第55話 合わない呼吸
ザ・チャラ男事件があってから数日の間。
オレはまたアイツが絡んでこないかと警戒していたのだが、さすがに懲りたのかザ・チャラ男がオレたちの前に顔を見せることもなく、おかげでオレたちは平和な高校生活を送っていた。
そうこうしているうちに、この前少し話していた球技大会の参加種目決めがあって、オレと夏美と加恋は3人とも希望通りに男女混合フットサルに参加することになった。

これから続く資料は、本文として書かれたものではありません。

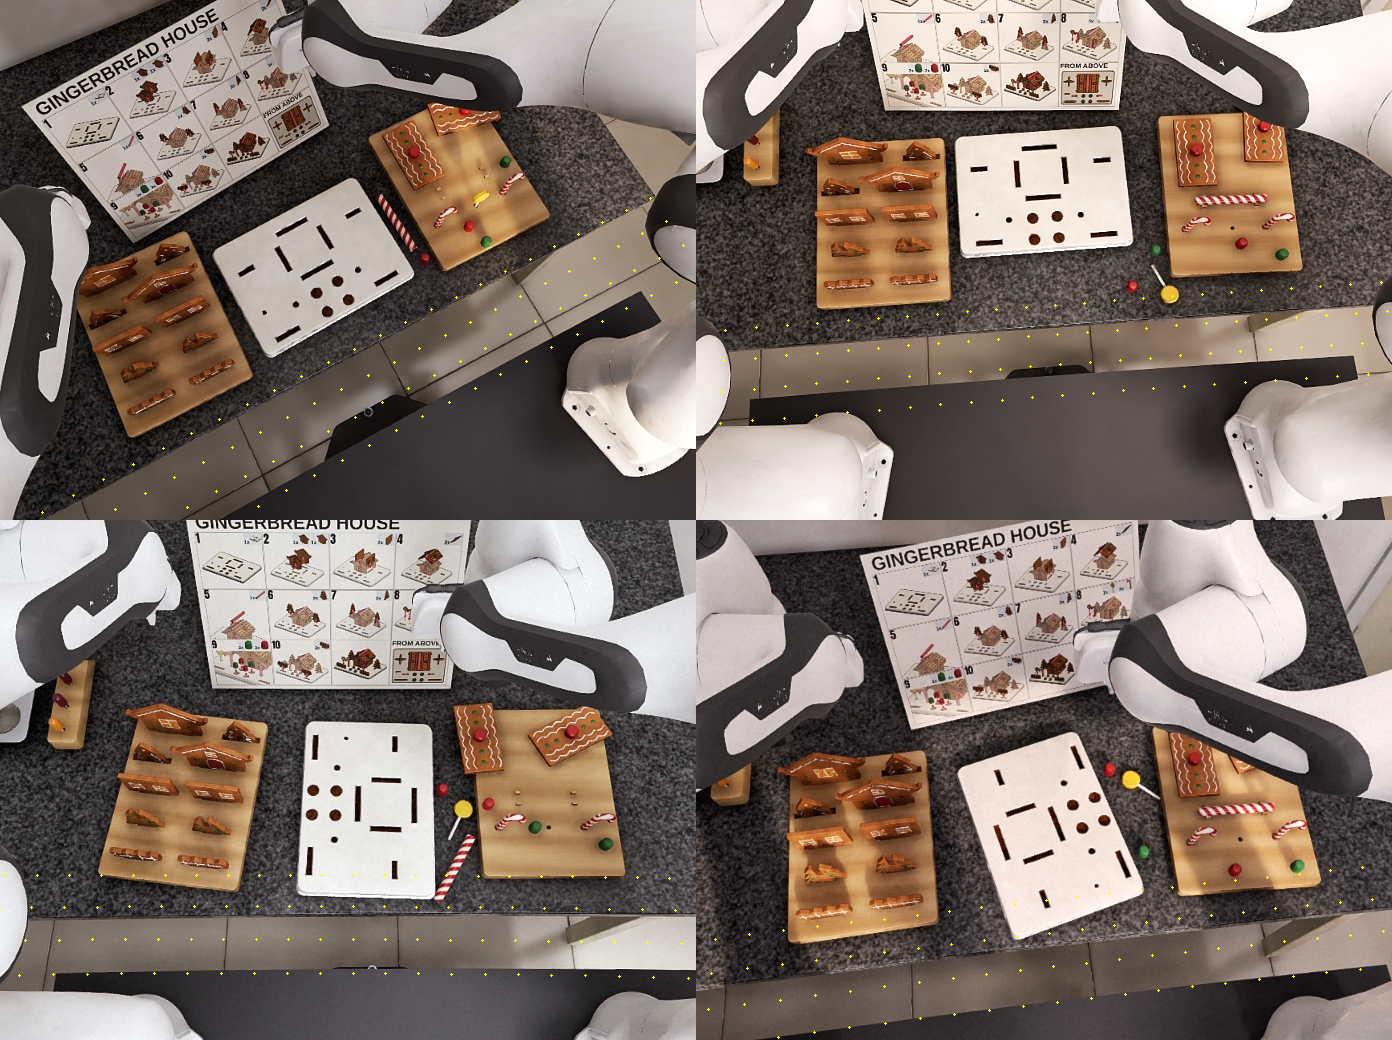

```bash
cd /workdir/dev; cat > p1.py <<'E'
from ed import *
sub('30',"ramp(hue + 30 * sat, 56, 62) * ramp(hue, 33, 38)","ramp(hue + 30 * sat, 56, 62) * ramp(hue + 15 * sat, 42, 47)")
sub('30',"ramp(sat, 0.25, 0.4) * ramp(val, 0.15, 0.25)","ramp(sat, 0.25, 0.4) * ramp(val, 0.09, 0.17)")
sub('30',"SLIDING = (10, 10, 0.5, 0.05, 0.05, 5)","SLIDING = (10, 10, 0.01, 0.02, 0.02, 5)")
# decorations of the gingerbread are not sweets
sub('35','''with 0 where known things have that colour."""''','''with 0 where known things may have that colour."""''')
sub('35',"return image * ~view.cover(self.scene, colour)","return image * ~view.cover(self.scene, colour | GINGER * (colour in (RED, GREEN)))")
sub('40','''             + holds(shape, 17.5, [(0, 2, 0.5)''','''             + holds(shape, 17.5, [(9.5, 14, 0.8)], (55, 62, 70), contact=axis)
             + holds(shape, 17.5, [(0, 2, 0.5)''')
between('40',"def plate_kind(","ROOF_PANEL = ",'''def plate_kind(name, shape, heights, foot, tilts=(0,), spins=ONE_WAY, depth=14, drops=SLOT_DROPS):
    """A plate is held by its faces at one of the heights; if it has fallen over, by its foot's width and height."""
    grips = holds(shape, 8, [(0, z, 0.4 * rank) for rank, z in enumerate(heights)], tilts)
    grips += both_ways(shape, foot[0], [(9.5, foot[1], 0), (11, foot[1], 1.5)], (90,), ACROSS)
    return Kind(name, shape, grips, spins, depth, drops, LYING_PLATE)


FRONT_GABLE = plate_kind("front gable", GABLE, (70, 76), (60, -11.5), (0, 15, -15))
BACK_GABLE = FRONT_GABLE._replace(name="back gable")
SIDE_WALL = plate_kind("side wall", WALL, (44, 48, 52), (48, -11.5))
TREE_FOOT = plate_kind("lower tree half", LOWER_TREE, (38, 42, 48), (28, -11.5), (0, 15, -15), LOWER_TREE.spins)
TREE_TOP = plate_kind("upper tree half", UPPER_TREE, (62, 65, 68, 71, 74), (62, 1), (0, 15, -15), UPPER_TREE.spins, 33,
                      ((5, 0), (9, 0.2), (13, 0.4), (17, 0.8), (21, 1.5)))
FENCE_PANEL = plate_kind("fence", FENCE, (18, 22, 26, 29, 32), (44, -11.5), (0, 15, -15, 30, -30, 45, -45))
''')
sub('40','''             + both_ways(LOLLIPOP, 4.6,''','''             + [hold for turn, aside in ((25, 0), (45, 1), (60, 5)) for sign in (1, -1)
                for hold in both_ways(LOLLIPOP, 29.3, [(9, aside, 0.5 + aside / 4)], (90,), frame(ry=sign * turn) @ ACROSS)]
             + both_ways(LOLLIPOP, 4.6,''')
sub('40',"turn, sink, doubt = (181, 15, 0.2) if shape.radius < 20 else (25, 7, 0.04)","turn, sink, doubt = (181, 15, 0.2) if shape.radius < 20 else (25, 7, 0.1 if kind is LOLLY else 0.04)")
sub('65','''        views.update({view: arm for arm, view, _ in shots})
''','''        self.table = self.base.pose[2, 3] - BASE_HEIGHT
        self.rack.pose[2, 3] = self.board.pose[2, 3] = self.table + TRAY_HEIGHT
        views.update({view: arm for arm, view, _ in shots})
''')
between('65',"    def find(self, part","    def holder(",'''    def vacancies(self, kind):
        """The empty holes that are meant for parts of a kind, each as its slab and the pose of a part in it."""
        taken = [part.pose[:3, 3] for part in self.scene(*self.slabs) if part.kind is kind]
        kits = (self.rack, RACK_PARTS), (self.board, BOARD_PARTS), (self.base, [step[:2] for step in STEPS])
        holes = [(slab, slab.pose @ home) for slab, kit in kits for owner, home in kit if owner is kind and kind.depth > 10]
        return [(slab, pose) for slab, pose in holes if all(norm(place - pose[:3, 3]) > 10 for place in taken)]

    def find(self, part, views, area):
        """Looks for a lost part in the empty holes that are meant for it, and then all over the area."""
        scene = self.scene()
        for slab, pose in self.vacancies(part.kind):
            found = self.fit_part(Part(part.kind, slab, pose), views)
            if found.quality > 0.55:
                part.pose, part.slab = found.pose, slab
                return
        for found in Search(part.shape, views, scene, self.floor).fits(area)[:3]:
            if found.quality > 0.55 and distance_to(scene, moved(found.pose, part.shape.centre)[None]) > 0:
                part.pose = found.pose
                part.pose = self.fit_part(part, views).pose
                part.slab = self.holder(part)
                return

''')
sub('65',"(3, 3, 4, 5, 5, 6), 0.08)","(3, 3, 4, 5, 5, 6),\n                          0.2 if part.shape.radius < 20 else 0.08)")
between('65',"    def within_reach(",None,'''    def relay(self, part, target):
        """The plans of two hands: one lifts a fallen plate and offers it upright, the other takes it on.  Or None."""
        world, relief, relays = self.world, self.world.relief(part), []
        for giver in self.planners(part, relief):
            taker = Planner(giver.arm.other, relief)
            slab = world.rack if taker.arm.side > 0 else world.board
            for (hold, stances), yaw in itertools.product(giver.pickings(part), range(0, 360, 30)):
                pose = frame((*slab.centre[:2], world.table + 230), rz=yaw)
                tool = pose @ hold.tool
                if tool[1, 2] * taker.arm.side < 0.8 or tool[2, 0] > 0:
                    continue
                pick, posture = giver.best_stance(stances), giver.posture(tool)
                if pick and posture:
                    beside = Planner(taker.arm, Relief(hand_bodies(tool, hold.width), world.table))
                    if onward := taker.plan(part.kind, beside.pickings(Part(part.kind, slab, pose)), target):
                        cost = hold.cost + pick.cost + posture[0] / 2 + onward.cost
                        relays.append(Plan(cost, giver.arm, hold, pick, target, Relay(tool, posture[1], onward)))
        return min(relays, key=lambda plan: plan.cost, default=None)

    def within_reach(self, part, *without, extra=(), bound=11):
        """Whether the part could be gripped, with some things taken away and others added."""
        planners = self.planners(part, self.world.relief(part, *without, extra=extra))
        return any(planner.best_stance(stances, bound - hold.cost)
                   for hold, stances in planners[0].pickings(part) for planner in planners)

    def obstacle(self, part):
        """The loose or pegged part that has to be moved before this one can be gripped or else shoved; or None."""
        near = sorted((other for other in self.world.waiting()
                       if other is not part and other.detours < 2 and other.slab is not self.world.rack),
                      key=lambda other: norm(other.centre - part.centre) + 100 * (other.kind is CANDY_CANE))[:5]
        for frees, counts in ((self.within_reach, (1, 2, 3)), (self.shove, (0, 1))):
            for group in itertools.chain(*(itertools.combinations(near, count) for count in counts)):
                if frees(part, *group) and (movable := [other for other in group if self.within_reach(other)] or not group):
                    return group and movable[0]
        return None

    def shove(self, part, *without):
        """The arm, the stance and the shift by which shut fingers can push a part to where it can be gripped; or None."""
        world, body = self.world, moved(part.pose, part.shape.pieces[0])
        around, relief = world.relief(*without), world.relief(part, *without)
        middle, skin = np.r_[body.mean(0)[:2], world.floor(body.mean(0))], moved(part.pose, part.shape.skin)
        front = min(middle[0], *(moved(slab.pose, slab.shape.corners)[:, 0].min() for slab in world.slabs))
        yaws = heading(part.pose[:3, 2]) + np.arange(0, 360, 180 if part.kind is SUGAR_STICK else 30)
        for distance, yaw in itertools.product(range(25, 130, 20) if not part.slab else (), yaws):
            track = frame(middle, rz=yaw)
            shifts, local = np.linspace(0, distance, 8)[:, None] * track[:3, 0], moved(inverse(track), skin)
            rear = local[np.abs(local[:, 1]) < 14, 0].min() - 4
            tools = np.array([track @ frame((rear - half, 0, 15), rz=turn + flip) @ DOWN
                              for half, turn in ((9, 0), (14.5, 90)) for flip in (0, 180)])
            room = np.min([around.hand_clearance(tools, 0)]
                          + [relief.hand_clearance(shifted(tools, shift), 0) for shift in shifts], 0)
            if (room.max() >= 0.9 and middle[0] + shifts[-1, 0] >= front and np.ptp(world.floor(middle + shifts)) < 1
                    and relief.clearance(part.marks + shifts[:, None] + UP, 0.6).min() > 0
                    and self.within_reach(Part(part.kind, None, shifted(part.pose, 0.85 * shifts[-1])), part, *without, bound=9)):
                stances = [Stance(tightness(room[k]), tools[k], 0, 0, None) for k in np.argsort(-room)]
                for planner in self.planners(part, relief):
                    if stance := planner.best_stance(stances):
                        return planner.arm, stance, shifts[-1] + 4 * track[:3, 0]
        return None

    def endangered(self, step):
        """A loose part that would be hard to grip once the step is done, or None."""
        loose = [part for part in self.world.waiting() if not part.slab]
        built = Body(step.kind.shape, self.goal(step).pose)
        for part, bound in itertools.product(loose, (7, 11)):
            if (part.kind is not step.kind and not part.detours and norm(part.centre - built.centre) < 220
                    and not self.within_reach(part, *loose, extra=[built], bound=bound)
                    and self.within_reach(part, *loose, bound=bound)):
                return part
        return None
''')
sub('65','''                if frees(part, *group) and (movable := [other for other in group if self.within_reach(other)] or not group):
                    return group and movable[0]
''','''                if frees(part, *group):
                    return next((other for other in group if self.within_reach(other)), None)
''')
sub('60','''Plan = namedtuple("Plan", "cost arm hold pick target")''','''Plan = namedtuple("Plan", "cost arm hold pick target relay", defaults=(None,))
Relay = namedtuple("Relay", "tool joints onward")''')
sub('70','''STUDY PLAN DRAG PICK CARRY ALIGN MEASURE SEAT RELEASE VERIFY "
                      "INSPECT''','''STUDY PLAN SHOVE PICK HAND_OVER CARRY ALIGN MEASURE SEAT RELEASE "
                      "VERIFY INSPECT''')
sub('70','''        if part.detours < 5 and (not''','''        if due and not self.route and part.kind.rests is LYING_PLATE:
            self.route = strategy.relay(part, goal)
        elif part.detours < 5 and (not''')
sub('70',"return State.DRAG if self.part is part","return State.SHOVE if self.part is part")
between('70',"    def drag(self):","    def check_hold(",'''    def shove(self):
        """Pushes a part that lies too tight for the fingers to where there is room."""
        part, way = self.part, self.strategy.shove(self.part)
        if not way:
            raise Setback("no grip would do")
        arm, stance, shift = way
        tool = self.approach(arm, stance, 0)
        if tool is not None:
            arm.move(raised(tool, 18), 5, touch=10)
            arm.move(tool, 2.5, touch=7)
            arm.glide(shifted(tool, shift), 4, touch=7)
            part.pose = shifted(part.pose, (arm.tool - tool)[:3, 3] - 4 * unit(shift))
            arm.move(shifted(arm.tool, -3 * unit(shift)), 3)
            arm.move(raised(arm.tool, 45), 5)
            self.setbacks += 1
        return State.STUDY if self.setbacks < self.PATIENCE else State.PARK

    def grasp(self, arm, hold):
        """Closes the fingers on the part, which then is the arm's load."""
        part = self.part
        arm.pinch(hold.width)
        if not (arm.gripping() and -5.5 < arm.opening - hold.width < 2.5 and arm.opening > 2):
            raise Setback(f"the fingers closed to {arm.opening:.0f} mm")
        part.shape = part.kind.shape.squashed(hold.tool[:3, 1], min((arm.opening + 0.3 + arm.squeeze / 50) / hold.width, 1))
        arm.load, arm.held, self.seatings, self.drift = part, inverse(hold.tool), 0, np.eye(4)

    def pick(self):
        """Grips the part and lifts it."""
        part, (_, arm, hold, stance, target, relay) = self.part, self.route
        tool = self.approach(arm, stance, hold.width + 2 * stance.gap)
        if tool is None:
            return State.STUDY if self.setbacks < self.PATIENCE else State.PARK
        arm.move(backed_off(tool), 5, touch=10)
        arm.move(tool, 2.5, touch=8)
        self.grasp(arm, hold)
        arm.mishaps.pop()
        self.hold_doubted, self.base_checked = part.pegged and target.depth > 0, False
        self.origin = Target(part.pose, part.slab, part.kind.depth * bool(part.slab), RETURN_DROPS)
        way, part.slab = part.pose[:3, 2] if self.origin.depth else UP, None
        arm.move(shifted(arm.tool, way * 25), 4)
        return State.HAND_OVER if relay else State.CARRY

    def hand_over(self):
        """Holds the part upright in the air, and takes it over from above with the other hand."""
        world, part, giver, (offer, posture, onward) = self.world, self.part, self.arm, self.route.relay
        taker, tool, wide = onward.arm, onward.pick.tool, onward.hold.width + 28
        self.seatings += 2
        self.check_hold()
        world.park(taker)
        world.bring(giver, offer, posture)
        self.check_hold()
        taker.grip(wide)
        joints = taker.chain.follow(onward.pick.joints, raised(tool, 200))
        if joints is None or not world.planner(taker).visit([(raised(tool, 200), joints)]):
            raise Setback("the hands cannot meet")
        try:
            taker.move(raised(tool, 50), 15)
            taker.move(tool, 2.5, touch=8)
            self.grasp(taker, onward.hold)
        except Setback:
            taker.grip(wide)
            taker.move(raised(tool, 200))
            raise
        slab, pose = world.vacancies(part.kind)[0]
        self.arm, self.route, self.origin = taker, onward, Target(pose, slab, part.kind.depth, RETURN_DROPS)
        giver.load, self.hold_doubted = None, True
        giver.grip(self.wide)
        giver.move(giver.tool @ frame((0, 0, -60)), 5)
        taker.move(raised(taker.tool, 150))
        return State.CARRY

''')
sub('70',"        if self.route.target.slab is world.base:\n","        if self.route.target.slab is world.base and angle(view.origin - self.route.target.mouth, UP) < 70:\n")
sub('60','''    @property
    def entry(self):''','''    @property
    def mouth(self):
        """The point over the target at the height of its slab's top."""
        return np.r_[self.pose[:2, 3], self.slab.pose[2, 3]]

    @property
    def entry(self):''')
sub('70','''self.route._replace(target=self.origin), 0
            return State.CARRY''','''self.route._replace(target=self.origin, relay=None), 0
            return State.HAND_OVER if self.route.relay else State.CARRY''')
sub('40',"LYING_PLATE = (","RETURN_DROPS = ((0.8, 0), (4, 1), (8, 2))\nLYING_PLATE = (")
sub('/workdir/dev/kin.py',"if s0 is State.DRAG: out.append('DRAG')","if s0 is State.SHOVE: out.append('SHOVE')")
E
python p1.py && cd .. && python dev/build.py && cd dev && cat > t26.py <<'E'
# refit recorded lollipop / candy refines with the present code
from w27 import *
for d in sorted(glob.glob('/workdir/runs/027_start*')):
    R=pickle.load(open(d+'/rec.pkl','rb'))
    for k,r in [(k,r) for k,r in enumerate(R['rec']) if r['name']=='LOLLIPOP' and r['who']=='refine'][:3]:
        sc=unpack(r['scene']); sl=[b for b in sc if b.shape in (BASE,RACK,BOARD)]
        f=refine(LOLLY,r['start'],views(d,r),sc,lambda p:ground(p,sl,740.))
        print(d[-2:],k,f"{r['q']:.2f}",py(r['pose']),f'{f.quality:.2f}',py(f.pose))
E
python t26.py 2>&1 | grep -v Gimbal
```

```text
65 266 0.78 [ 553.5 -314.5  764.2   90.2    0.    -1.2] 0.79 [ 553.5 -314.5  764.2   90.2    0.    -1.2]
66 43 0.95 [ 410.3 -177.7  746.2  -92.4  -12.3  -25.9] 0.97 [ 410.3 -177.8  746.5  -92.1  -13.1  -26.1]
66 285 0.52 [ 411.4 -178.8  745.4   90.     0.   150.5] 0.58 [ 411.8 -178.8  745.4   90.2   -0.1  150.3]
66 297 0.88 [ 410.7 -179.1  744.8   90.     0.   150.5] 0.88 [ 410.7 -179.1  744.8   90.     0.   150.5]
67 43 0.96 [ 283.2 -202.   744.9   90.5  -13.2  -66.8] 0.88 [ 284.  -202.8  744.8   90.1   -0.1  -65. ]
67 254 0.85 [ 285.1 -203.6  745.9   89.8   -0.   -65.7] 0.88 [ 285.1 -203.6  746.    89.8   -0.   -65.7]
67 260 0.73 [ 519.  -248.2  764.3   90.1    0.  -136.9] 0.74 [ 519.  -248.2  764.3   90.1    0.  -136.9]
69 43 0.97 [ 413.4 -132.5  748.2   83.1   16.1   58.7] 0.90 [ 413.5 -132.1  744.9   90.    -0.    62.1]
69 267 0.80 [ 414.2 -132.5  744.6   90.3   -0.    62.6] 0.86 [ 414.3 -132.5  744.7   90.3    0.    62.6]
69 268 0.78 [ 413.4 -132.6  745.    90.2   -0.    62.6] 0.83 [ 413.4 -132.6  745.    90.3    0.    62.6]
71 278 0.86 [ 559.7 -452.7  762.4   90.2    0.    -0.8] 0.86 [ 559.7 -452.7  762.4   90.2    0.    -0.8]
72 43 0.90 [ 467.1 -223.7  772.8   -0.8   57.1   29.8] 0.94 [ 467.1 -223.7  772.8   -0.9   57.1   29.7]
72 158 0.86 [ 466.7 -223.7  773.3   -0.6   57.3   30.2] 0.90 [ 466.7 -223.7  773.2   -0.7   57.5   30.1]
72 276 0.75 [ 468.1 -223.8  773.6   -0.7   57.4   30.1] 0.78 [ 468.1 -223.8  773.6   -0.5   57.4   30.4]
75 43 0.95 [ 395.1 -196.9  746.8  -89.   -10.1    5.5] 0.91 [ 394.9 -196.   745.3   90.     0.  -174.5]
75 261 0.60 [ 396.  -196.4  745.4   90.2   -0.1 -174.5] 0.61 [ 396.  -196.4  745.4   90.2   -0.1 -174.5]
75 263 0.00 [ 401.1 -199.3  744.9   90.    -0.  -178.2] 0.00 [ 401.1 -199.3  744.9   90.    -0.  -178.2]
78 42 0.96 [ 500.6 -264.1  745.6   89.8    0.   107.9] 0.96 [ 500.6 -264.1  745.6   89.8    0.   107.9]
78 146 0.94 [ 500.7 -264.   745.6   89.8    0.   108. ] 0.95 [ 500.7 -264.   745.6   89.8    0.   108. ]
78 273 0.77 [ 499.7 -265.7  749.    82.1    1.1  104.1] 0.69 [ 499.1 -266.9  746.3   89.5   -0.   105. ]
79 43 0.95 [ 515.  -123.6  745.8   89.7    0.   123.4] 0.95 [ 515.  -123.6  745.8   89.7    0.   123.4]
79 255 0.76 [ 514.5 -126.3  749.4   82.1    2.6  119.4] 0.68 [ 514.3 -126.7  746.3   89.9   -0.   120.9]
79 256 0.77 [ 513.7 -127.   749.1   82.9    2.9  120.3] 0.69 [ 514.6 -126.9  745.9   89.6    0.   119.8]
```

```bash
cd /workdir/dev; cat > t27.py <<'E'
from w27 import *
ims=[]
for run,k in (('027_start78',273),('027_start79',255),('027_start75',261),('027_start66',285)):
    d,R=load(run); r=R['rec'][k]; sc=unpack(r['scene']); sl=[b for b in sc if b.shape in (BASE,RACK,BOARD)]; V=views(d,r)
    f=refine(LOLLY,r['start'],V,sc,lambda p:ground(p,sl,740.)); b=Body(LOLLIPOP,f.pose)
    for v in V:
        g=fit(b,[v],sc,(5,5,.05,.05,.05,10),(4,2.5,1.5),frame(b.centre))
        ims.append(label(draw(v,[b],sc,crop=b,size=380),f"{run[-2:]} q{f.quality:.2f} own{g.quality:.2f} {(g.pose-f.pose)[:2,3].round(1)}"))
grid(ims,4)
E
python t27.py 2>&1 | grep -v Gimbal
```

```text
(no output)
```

今日は球技大会に向けて、体育の授業を使ってのチーム練習が行われたのだが。
「ちょっとぉ? ナツミンとシュート、ぜんぜん息が合ってないよぉ? 緊張してるのぉ? リラックスだよ、リラックスー♪」
当然のようにチームを仕切っていた女王・加恋が、優しい言葉と人好きのする笑顔とともに――オレたちを傷つけないようにだろう――オレと夏美にダメ出しをしてきた。
「ご、ごめんなさい」
明らかに硬い動きでミスばかりしていた夏美が、申し訳なさそうに肩を縮こまらせる。
そんな夏美の隣で、しかしオレは反論を繰り出した。
「オレたちの息があってないのは事実かもしれないが、そうは言ってもだな? 男子の制限ルールがマジできついんだよ。もうまともにプレーできないレベルで」
高校生ともなると、男女の運動能力の差は歴然としている。
同じルールじゃ競うことすら難しい。
ということなのだろう。
うちの高校の男女混合フットサルでは、男子に対して「正直やり過ぎなのでは?」と思わざるを得ない、厳しすぎる特別ルールが課されていた。
1.男子はヘディング禁止。
2.男子は利き足で故意にボールを触るとファウル
3.攻守にかかわらず、男子から女子への故意の接触は全てファウル
4.女子の得点は3点
かなり男子に厳しいルールだろ?
オレは利き足が右足なんだが、ぶっちゃけ右足でしかボールをまともに扱えない。
なのに左足だけでプレーするとか、これではまともなプレーなどできるはずもなかった。
オレに限らず男子は皆、この「男子絶対に許さないルール」に大苦戦していた。
「激しく同意」
「まともにボールも蹴れないって言うか」
「俺はそもそも運動があまりだしな……」
「んだんだ」
オレの言葉に、細川たち他の男子メンバーも一様にうんうんとうなずく。
しかし加恋はそれくらいの言い訳はお見通しとばかりに、理路整然と詰めてきた。
「だからこそ息を合わせないとでしょぉ? チームプレーで補わなきゃ」
端的かつ明快な加恋の言葉に、
「……なるほど」
オレたちはぐうの音も出ないほどにうなずかされたのだった。
とはいうものの。
「夏美! ワンツー!」
オレは近く似た夏美に、左足でへろへろながらもなんとかパスを出すと、縦に走った。
ワンツーパス(いわゆる壁パス)をしようとしたのだが、夏美は身体をビクリと強張らせると、ボールをあらぬ方向へと蹴ってしまっていた。
「ご、ごめんなさいっ。すぐ取ってくるね!」
夏美が青い顔で、ガバっと頭を下げると駆け足でボールを取りに行く。
「ナツミーン! リラックスだよ、リラックスー♪」
「う、うん」
その後も、オレと夏美のプレーはどうにも嚙み合わないままで、
キーンコーンカーンコーン。
体育の授業の終わりを告げるチャイムが体育館に響き、練習は終わりを告げたのだった。